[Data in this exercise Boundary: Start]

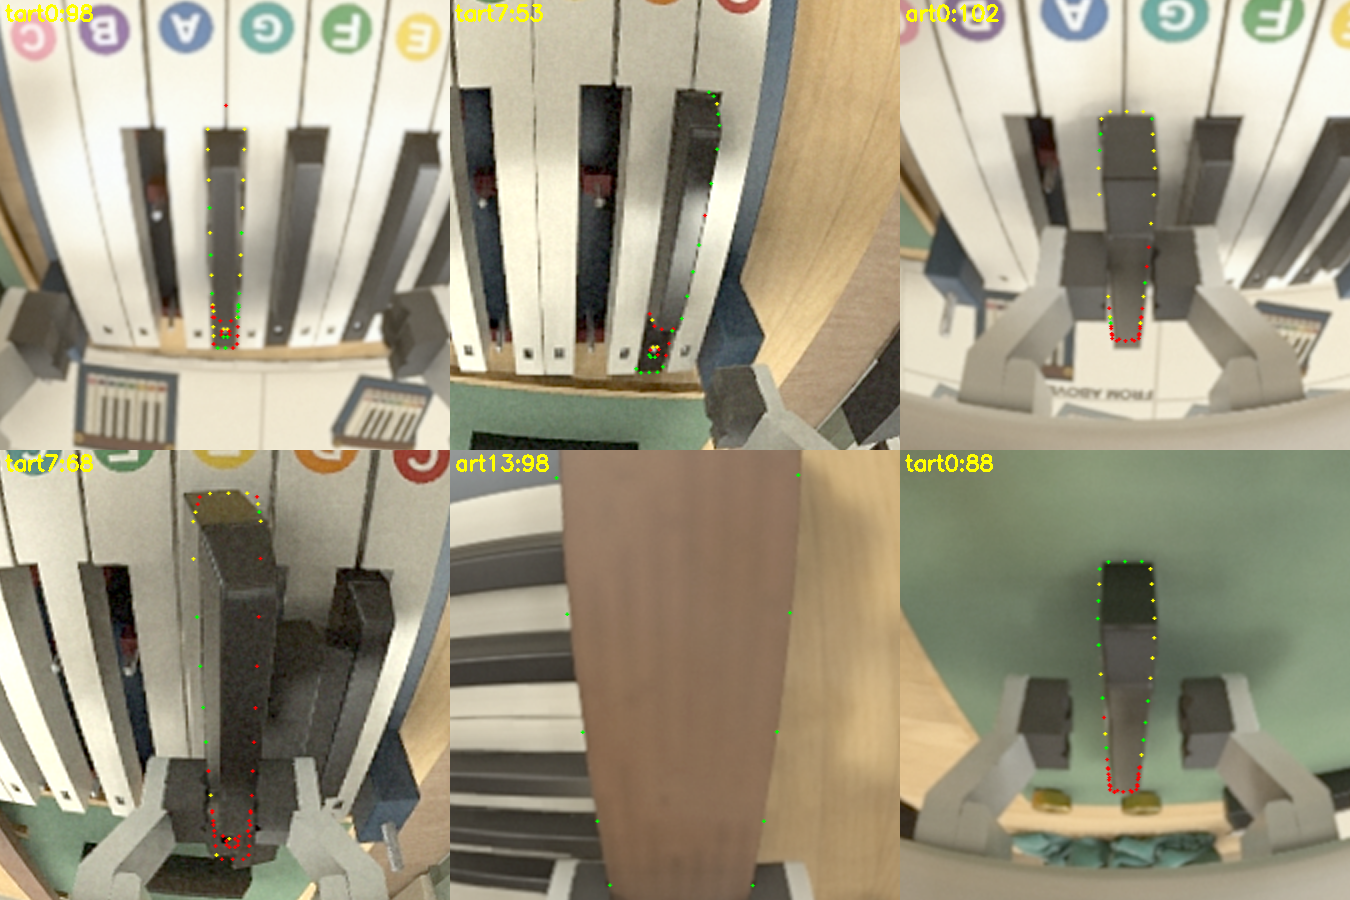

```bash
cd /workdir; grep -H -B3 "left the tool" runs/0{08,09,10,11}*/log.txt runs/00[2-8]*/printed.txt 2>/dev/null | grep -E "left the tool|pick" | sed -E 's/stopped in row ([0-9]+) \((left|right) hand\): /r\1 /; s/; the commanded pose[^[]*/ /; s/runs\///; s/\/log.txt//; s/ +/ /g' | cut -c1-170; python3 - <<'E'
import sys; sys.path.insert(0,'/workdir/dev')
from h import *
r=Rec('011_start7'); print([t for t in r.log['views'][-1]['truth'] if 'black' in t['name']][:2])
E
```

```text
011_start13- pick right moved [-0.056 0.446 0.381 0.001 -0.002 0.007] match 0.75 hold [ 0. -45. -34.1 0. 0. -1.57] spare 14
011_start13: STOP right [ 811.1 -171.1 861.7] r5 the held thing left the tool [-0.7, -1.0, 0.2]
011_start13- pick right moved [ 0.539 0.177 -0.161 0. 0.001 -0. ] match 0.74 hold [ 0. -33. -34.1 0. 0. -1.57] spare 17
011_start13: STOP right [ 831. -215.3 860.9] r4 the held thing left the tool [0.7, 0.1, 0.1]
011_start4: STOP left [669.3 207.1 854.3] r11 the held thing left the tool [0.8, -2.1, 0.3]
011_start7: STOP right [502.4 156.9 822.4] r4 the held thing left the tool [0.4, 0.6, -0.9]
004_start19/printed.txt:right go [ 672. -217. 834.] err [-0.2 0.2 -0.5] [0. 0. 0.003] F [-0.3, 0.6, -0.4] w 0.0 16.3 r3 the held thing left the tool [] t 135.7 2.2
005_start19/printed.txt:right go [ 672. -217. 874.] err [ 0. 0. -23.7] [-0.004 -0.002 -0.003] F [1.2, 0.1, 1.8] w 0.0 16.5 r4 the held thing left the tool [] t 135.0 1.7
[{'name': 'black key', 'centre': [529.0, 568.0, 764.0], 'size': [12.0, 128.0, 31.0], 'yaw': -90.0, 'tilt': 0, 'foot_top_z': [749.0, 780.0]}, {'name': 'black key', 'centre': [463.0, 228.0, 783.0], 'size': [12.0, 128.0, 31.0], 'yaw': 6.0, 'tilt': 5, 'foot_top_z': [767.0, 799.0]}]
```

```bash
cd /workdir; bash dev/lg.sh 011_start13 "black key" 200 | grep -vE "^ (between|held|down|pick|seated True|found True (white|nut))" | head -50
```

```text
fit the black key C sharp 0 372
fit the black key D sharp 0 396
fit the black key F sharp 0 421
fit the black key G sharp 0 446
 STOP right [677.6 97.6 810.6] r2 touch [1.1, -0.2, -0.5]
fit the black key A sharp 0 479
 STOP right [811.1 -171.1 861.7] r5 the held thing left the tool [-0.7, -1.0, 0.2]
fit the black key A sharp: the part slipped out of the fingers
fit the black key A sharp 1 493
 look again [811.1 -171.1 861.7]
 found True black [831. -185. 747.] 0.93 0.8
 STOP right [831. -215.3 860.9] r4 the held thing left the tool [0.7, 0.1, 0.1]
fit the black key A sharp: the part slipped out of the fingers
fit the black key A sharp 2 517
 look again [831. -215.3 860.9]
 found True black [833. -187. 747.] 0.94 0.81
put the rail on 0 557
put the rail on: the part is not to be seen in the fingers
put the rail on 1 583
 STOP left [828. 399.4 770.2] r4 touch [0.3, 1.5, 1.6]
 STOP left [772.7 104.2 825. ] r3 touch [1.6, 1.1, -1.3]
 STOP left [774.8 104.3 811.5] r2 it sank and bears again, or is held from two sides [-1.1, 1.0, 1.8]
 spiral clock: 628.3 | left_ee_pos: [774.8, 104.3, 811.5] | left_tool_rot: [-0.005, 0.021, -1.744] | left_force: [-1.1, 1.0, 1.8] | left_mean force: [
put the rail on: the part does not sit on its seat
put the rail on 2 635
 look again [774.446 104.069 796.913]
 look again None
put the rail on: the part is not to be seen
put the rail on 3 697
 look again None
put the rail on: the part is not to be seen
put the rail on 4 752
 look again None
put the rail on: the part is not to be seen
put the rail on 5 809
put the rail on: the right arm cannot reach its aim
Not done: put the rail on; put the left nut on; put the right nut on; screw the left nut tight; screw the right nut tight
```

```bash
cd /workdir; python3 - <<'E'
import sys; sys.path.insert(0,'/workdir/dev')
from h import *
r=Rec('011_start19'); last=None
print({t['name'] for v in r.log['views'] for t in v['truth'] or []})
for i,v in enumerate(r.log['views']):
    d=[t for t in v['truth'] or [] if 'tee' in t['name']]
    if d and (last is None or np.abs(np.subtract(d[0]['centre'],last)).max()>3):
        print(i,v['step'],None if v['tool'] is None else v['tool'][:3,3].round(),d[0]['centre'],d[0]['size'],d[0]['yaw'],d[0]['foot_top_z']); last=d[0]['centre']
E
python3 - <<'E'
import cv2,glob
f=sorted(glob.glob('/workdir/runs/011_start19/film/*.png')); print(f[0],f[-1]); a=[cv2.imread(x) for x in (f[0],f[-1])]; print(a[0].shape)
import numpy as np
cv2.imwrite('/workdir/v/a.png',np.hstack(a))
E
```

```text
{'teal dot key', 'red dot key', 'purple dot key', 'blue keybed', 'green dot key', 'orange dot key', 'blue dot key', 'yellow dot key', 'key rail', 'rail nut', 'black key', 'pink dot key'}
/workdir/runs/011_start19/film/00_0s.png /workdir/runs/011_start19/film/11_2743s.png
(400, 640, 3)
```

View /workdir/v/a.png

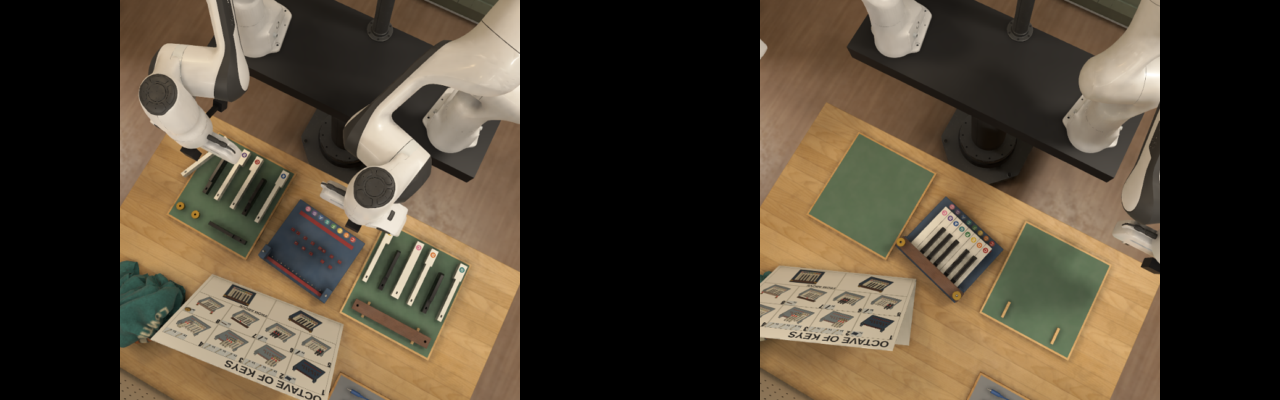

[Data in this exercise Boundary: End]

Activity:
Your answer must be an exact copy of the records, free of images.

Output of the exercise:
```bash
cd /workdir; grep -H -B3 "left the tool" runs/0{08,09,10,11}*/log.txt runs/00[2-8]*/printed.txt 2>/dev/null | grep -E "left the tool|pick" | sed -E 's/stopped in row ([0-9]+) \((left|right) hand\): /r\1 /; s/; the commanded pose[^[]*/ /; s/runs\///; s/\/log.txt//; s/ +/ /g' | cut -c1-170; python3 - <<'E'
import sys; sys.path.insert(0,'/workdir/dev')
from h import *
r=Rec('011_start7'); print([t for t in r.log['views'][-1]['truth'] if 'black' in t['name']][:2])
E
```

```text
011_start13- pick right moved [-0.056 0.446 0.381 0.001 -0.002 0.007] match 0.75 hold [ 0. -45. -34.1 0. 0. -1.57] spare 14
011_start13: STOP right [ 811.1 -171.1 861.7] r5 the held thing left the tool [-0.7, -1.0, 0.2]
011_start13- pick right moved [ 0.539 0.177 -0.161 0. 0.001 -0. ] match 0.74 hold [ 0. -33. -34.1 0. 0. -1.57] spare 17
011_start13: STOP right [ 831. -215.3 860.9] r4 the held thing left the tool [0.7, 0.1, 0.1]
011_start4: STOP left [669.3 207.1 854.3] r11 the held thing left the tool [0.8, -2.1, 0.3]
011_start7: STOP right [502.4 156.9 822.4] r4 the held thing left the tool [0.4, 0.6, -0.9]
004_start19/printed.txt:right go [ 672. -217. 834.] err [-0.2 0.2 -0.5] [0. 0. 0.003] F [-0.3, 0.6, -0.4] w 0.0 16.3 r3 the held thing left the tool [] t 135.7 2.2
005_start19/printed.txt:right go [ 672. -217. 874.] err [ 0. 0. -23.7] [-0.004 -0.002 -0.003] F [1.2, 0.1, 1.8] w 0.0 16.5 r4 the held thing left the tool [] t 135.0 1.7
[{'name': 'black key', 'centre': [529.0, 568.0, 764.0], 'size': [12.0, 128.0, 31.0], 'yaw': -90.0, 'tilt': 0, 'foot_top_z': [749.0, 780.0]}, {'name': 'black key', 'centre': [463.0, 228.0, 783.0], 'size': [12.0, 128.0, 31.0], 'yaw': 6.0, 'tilt': 5, 'foot_top_z': [767.0, 799.0]}]
```

```bash
cd /workdir; bash dev/lg.sh 011_start13 "black key" 200 | grep -vE "^ (between|held|down|pick|seated True|found True (white|nut))" | head -50
```

```text
fit the black key C sharp 0 372
fit the black key D sharp 0 396
fit the black key F sharp 0 421
fit the black key G sharp 0 446
 STOP right [677.6 97.6 810.6] r2 touch [1.1, -0.2, -0.5]
fit the black key A sharp 0 479
 STOP right [811.1 -171.1 861.7] r5 the held thing left the tool [-0.7, -1.0, 0.2]
fit the black key A sharp: the part slipped out of the fingers
fit the black key A sharp 1 493
 look again [811.1 -171.1 861.7]
 found True black [831. -185. 747.] 0.93 0.8
 STOP right [831. -215.3 860.9] r4 the held thing left the tool [0.7, 0.1, 0.1]
fit the black key A sharp: the part slipped out of the fingers
fit the black key A sharp 2 517
 look again [831. -215.3 860.9]
 found True black [833. -187. 747.] 0.94 0.81
put the rail on 0 557
put the rail on: the part is not to be seen in the fingers
put the rail on 1 583
 STOP left [828. 399.4 770.2] r4 touch [0.3, 1.5, 1.6]
 STOP left [772.7 104.2 825. ] r3 touch [1.6, 1.1, -1.3]
 STOP left [774.8 104.3 811.5] r2 it sank and bears again, or is held from two sides [-1.1, 1.0, 1.8]
 spiral clock: 628.3 | left_ee_pos: [774.8, 104.3, 811.5] | left_tool_rot: [-0.005, 0.021, -1.744] | left_force: [-1.1, 1.0, 1.8] | left_mean force: [
put the rail on: the part does not sit on its seat
put the rail on 2 635
 look again [774.446 104.069 796.913]
 look again None
put the rail on: the part is not to be seen
put the rail on 3 697
 look again None
put the rail on: the part is not to be seen
put the rail on 4 752
 look again None
put the rail on: the part is not to be seen
put the rail on 5 809
put the rail on: the right arm cannot reach its aim
Not done: put the rail on; put the left nut on; put the right nut on; screw the left nut tight; screw the right nut tight
```

```bash
cd /workdir; python3 - <<'E'
import sys; sys.path.insert(0,'/workdir/dev')
from h import *
r=Rec('011_start19'); last=None
print({t['name'] for v in r.log['views'] for t in v['truth'] or []})
for i,v in enumerate(r.log['views']):
    d=[t for t in v['truth'] or [] if 'tee' in t['name']]
    if d and (last is None or np.abs(np.subtract(d[0]['centre'],last)).max()>3):
        print(i,v['step'],None if v['tool'] is None else v['tool'][:3,3].round(),d[0]['centre'],d[0]['size'],d[0]['yaw'],d[0]['foot_top_z']); last=d[0]['centre']
E
python3 - <<'E'
import cv2,glob
f=sorted(glob.glob('/workdir/runs/011_start19/film/*.png')); print(f[0],f[-1]); a=[cv2.imread(x) for x in (f[0],f[-1])]; print(a[0].shape)
import numpy as np
cv2.imwrite('/workdir/v/a.png',np.hstack(a))
E
```

```text
{'teal dot key', 'red dot key', 'purple dot key', 'blue keybed', 'green dot key', 'orange dot key', 'blue dot key', 'yellow dot key', 'key rail', 'rail nut', 'black key', 'pink dot key'}
/workdir/runs/011_start19/film/00_0s.png /workdir/runs/011_start19/film/11_2743s.png
(400, 640, 3)
```

View /workdir/v/a.png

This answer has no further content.